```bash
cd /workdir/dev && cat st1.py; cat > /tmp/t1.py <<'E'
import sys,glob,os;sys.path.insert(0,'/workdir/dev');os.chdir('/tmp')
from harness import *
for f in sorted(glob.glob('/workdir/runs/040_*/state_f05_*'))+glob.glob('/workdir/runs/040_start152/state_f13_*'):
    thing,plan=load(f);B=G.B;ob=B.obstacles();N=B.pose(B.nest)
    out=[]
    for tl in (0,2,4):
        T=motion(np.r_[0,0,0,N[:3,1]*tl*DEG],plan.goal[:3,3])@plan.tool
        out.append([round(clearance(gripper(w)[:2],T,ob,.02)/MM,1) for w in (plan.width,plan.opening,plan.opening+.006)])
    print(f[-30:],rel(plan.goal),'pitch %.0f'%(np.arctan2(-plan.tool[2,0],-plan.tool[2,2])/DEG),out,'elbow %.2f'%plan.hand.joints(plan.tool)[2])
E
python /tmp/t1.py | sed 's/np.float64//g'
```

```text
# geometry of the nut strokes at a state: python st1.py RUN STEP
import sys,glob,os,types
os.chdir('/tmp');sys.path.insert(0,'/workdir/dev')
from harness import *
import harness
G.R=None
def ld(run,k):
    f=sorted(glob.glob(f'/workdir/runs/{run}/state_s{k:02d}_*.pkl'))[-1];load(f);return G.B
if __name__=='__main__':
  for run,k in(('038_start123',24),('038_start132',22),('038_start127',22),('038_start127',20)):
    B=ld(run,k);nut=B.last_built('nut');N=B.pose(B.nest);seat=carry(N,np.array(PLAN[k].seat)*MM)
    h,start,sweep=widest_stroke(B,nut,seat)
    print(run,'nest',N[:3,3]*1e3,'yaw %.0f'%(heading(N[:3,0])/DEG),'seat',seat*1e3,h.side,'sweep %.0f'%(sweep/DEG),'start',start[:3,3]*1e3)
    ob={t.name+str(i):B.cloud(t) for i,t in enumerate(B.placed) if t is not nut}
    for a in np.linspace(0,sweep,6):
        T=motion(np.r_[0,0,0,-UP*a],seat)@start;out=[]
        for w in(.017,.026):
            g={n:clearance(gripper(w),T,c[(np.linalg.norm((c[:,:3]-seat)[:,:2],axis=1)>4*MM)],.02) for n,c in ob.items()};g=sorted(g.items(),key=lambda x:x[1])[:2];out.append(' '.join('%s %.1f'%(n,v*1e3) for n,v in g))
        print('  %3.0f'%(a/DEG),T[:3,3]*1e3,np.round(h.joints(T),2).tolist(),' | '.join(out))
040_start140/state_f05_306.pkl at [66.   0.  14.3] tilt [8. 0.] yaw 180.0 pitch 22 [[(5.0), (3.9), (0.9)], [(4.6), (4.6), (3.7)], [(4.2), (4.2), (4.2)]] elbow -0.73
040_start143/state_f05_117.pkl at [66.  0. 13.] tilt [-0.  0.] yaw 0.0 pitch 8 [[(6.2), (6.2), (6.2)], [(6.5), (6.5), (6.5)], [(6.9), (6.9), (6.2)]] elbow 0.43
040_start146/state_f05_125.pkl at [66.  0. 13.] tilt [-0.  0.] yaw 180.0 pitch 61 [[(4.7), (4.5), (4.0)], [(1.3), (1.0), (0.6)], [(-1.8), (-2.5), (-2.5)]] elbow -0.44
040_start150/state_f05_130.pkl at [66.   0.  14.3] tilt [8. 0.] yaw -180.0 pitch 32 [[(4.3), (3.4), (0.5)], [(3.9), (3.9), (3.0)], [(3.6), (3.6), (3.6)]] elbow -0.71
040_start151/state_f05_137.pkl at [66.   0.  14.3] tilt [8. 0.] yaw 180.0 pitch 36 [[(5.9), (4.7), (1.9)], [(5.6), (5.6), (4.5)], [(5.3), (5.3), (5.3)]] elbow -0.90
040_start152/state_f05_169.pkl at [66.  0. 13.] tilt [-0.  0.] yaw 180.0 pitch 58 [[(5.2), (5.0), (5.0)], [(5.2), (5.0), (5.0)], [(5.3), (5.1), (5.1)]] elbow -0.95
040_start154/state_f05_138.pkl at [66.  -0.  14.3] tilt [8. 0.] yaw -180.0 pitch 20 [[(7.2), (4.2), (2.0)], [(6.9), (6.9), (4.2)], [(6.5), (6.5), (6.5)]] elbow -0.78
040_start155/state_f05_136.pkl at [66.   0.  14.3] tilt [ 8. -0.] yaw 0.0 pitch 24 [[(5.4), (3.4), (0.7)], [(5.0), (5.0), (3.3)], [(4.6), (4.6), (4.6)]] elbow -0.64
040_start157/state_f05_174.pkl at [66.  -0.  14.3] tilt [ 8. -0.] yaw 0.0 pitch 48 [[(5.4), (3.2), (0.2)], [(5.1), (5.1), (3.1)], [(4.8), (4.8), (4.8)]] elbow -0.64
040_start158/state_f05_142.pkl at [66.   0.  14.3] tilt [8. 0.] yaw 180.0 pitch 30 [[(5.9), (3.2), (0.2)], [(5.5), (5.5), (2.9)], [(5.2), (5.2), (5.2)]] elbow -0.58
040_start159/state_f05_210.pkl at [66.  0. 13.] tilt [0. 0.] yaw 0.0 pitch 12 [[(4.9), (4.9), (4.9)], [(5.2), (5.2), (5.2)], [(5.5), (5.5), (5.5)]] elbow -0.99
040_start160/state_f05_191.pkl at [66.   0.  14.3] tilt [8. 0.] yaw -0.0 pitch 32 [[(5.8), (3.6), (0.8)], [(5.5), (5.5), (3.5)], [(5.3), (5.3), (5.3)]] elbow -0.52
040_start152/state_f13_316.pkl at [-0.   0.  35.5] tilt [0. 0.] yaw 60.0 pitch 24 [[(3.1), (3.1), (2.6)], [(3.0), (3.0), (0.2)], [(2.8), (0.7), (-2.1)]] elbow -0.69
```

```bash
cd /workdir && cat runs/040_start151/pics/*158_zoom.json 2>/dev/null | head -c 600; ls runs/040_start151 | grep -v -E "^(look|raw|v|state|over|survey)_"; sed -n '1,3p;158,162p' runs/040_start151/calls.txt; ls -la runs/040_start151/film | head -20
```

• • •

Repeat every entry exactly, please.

```bash
cd /workdir/dev && cat st1.py; cat > /tmp/t1.py <<'E'
import sys,glob,os;sys.path.insert(0,'/workdir/dev');os.chdir('/tmp')
from harness import *
for f in sorted(glob.glob('/workdir/runs/040_*/state_f05_*'))+glob.glob('/workdir/runs/040_start152/state_f13_*'):
    thing,plan=load(f);B=G.B;ob=B.obstacles();N=B.pose(B.nest)
    out=[]
    for tl in (0,2,4):
        T=motion(np.r_[0,0,0,N[:3,1]*tl*DEG],plan.goal[:3,3])@plan.tool
        out.append([round(clearance(gripper(w)[:2],T,ob,.02)/MM,1) for w in (plan.width,plan.opening,plan.opening+.006)])
    print(f[-30:],rel(plan.goal),'pitch %.0f'%(np.arctan2(-plan.tool[2,0],-plan.tool[2,2])/DEG),out,'elbow %.2f'%plan.hand.joints(plan.tool)[2])
E
python /tmp/t1.py | sed 's/np.float64//g'
```

```text
# geometry of the nut strokes at a state: python st1.py RUN STEP
import sys,glob,os,types
os.chdir('/tmp');sys.path.insert(0,'/workdir/dev')
from harness import *
import harness
G.R=None
def ld(run,k):
    f=sorted(glob.glob(f'/workdir/runs/{run}/state_s{k:02d}_*.pkl'))[-1];load(f);return G.B
if __name__=='__main__':
  for run,k in(('038_start123',24),('038_start132',22),('038_start127',22),('038_start127',20)):
    B=ld(run,k);nut=B.last_built('nut');N=B.pose(B.nest);seat=carry(N,np.array(PLAN[k].seat)*MM)
    h,start,sweep=widest_stroke(B,nut,seat)
    print(run,'nest',N[:3,3]*1e3,'yaw %.0f'%(heading(N[:3,0])/DEG),'seat',seat*1e3,h.side,'sweep %.0f'%(sweep/DEG),'start',start[:3,3]*1e3)
    ob={t.name+str(i):B.cloud(t) for i,t in enumerate(B.placed) if t is not nut}
    for a in np.linspace(0,sweep,6):
        T=motion(np.r_[0,0,0,-UP*a],seat)@start;out=[]
        for w in(.017,.026):
            g={n:clearance(gripper(w),T,c[(np.linalg.norm((c[:,:3]-seat)[:,:2],axis=1)>4*MM)],.02) for n,c in ob.items()};g=sorted(g.items(),key=lambda x:x[1])[:2];out.append(' '.join('%s %.1f'%(n,v*1e3) for n,v in g))
        print('  %3.0f'%(a/DEG),T[:3,3]*1e3,np.round(h.joints(T),2).tolist(),' | '.join(out))
040_start140/state_f05_306.pkl at [66.   0.  14.3] tilt [8. 0.] yaw 180.0 pitch 22 [[(5.0), (3.9), (0.9)], [(4.6), (4.6), (3.7)], [(4.2), (4.2), (4.2)]] elbow -0.73
040_start143/state_f05_117.pkl at [66.  0. 13.] tilt [-0.  0.] yaw 0.0 pitch 8 [[(6.2), (6.2), (6.2)], [(6.5), (6.5), (6.5)], [(6.9), (6.9), (6.2)]] elbow 0.43
040_start146/state_f05_125.pkl at [66.  0. 13.] tilt [-0.  0.] yaw 180.0 pitch 61 [[(4.7), (4.5), (4.0)], [(1.3), (1.0), (0.6)], [(-1.8), (-2.5), (-2.5)]] elbow -0.44
040_start150/state_f05_130.pkl at [66.   0.  14.3] tilt [8. 0.] yaw -180.0 pitch 32 [[(4.3), (3.4), (0.5)], [(3.9), (3.9), (3.0)], [(3.6), (3.6), (3.6)]] elbow -0.71
040_start151/state_f05_137.pkl at [66.   0.  14.3] tilt [8. 0.] yaw 180.0 pitch 36 [[(5.9), (4.7), (1.9)], [(5.6), (5.6), (4.5)], [(5.3), (5.3), (5.3)]] elbow -0.90
040_start152/state_f05_169.pkl at [66.  0. 13.] tilt [-0.  0.] yaw 180.0 pitch 58 [[(5.2), (5.0), (5.0)], [(5.2), (5.0), (5.0)], [(5.3), (5.1), (5.1)]] elbow -0.95
040_start154/state_f05_138.pkl at [66.  -0.  14.3] tilt [8. 0.] yaw -180.0 pitch 20 [[(7.2), (4.2), (2.0)], [(6.9), (6.9), (4.2)], [(6.5), (6.5), (6.5)]] elbow -0.78
040_start155/state_f05_136.pkl at [66.   0.  14.3] tilt [ 8. -0.] yaw 0.0 pitch 24 [[(5.4), (3.4), (0.7)], [(5.0), (5.0), (3.3)], [(4.6), (4.6), (4.6)]] elbow -0.64
040_start157/state_f05_174.pkl at [66.  -0.  14.3] tilt [ 8. -0.] yaw 0.0 pitch 48 [[(5.4), (3.2), (0.2)], [(5.1), (5.1), (3.1)], [(4.8), (4.8), (4.8)]] elbow -0.64
040_start158/state_f05_142.pkl at [66.   0.  14.3] tilt [8. 0.] yaw 180.0 pitch 30 [[(5.9), (3.2), (0.2)], [(5.5), (5.5), (2.9)], [(5.2), (5.2), (5.2)]] elbow -0.58
040_start159/state_f05_210.pkl at [66.  0. 13.] tilt [0. 0.] yaw 0.0 pitch 12 [[(4.9), (4.9), (4.9)], [(5.2), (5.2), (5.2)], [(5.5), (5.5), (5.5)]] elbow -0.99
040_start160/state_f05_191.pkl at [66.   0.  14.3] tilt [8. 0.] yaw -0.0 pitch 32 [[(5.8), (3.6), (0.8)], [(5.5), (5.5), (3.5)], [(5.3), (5.3), (5.3)]] elbow -0.52
040_start152/state_f13_316.pkl at [-0.   0.  35.5] tilt [0. 0.] yaw 60.0 pitch 24 [[(3.1), (3.1), (2.6)], [(3.0), (3.0), (0.2)], [(2.8), (0.7), (-2.1)]] elbow -0.69
```

```bash
cd /workdir && cat runs/040_start151/pics/*158_zoom.json 2>/dev/null | head -c 600; ls runs/040_start151 | grep -v -E "^(look|raw|v|state|over|survey)_"; sed -n '1,3p;158,162p' runs/040_start151/calls.txt; ls -la runs/040_start151/film | head -20
```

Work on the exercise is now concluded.